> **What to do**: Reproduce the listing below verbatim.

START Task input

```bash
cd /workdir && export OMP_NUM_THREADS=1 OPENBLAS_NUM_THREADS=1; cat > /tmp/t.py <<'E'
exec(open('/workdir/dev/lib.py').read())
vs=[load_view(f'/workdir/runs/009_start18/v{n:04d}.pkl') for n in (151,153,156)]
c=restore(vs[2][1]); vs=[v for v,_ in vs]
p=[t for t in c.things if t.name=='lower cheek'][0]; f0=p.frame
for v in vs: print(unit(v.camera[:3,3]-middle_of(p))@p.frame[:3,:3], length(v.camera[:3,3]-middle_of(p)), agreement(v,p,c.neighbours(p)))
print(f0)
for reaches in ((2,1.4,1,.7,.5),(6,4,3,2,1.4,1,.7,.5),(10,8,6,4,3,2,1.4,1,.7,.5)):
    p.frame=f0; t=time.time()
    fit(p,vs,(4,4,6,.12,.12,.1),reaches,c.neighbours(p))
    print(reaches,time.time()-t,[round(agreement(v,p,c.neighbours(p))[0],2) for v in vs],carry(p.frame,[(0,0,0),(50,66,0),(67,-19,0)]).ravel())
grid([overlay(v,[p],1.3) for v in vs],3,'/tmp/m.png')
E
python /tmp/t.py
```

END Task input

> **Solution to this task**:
```bash
cd /workdir && export OMP_NUM_THREADS=1 OPENBLAS_NUM_THREADS=1; cat > /tmp/t.py <<'E'
exec(open('/workdir/dev/lib.py').read())
vs=[load_view(f'/workdir/runs/009_start18/v{n:04d}.pkl') for n in (151,153,156)]
c=restore(vs[2][1]); vs=[v for v,_ in vs]
p=[t for t in c.things if t.name=='lower cheek'][0]; f0=p.frame
for v in vs: print(unit(v.camera[:3,3]-middle_of(p))@p.frame[:3,:3], length(v.camera[:3,3]-middle_of(p)), agreement(v,p,c.neighbours(p)))
print(f0)
for reaches in ((2,1.4,1,.7,.5),(6,4,3,2,1.4,1,.7,.5),(10,8,6,4,3,2,1.4,1,.7,.5)):
    p.frame=f0; t=time.time()
    fit(p,vs,(4,4,6,.12,.12,.1),reaches,c.neighbours(p))
    print(reaches,time.time()-t,[round(agreement(v,p,c.neighbours(p))[0],2) for v in vs],carry(p.frame,[(0,0,0),(50,66,0),(67,-19,0)]).ravel())
grid([overlay(v,[p],1.3) for v in vs],3,'/tmp/m.png')
E
python /tmp/t.py
```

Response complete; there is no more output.